Le système bancaire s’étoffe jusqu’aux années 1880. La demande des crédits
pour l’investissement est forte, elle est stimulée par la baisse
des taux d’intérêt et des prix des moyens de production.
De plus, l’augmentation des salaires réels permet d’accroître
l’offre des entreprises répondant à une demande plus diversifiée.

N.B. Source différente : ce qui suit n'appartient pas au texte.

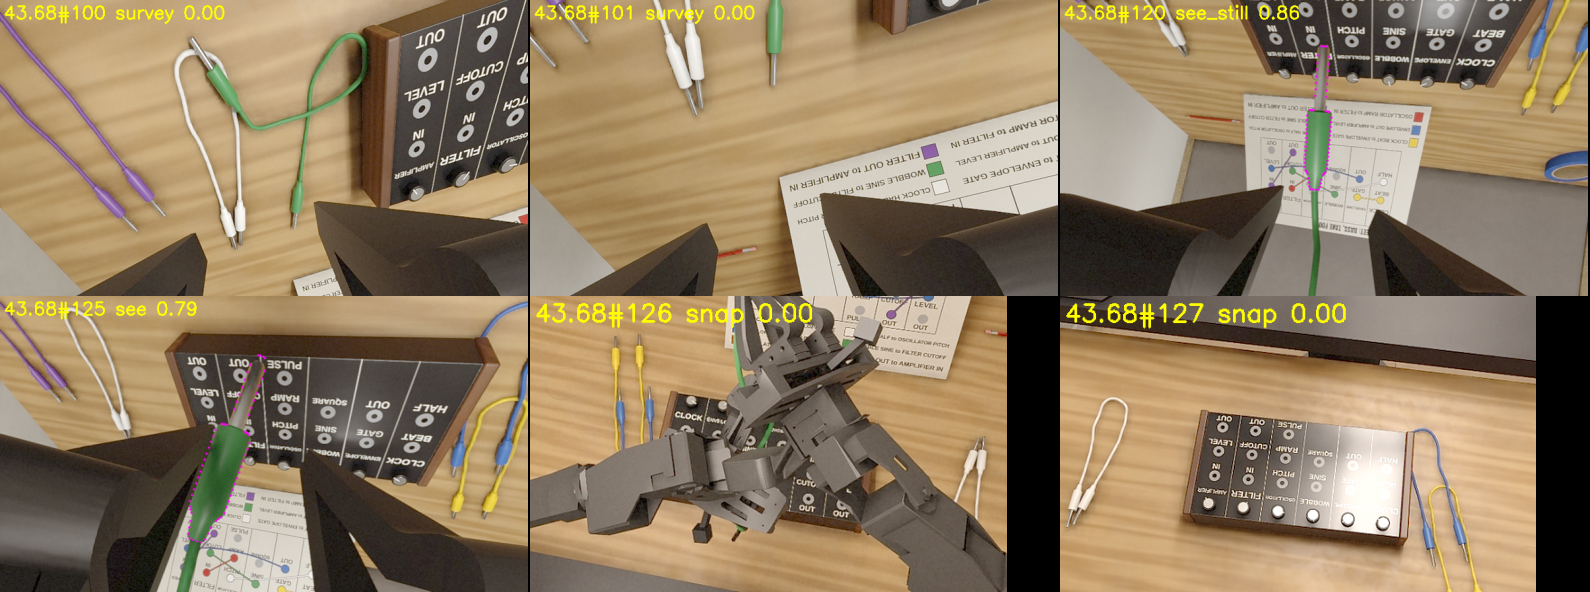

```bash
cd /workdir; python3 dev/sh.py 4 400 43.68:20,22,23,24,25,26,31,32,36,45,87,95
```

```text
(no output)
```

On substitue pendant cette période du capital au travail,
ce qui dope l’activité bancaire. Les banques françaises ne sont
pas encore spécialisées dans un domaine bien précis, elles peuvent
empiéter sur des activités voisines. Le Crédit lyonnais
fondé en 1863 s’occupe non seulement des dépôts mais aussi d’investissements
financiers et industries. Les frères Pereire sont des disciples de Saint-Simon, auteur du livre : Le Nouveau Christianisme. Saint-Simon formule la morale de la nouvelle société, celle-ci prévoit une société industrielle gérée par les chefs d’entreprise. Les banquiers se doivent de participer à l’essor de ce projet. Les frères Pereire y concourent en accordant des prêts à long terme aux industriels sur la base des dépôts à vue. Pendant quinze années, ils apportèrent plus de quatre milliards à l’industrie. Mais à la chute de la bourse, et les attaques des autres banques, notamment la Maison Rotschild, les contraignent à la faillite en 1866. Les banques françaises commencent à comprendre les difficultés de marier banque d’affaire et banque de dépôts. Mais les années 1880 vont être révélatrices de plus grands obstacles. La chute de la Banque franco-hollandaise en
1877, et surtout la faillite de l’Union Générale de 1882 vont
détourner l’épargne des dépôts à vue, du risque des crédits à
long terme. Cette épargne va s’orienter vers les titres d’Etat
et les sociétés. Les banques commerciales vont s’occuper de placer
les titres financiers. En 1889, le Comptoir d’escompte en faillite,
devient sous la réorganisation de la Banque de France, le CNEP
(Comptoir National d’Escompte de Paris). Suite au krach bancaire de 1882, le
président du Crédit lyonnais, H. Germain
impose les « règles d’or » pour sa maison. Il faut pouvoir
disposer d’avoirs en caisse d’une part et effectuer des emplois
rapidement mobilisables à la Banque de France par exemple, d’autre
part, pour faire face aux retraits et remboursements de créances.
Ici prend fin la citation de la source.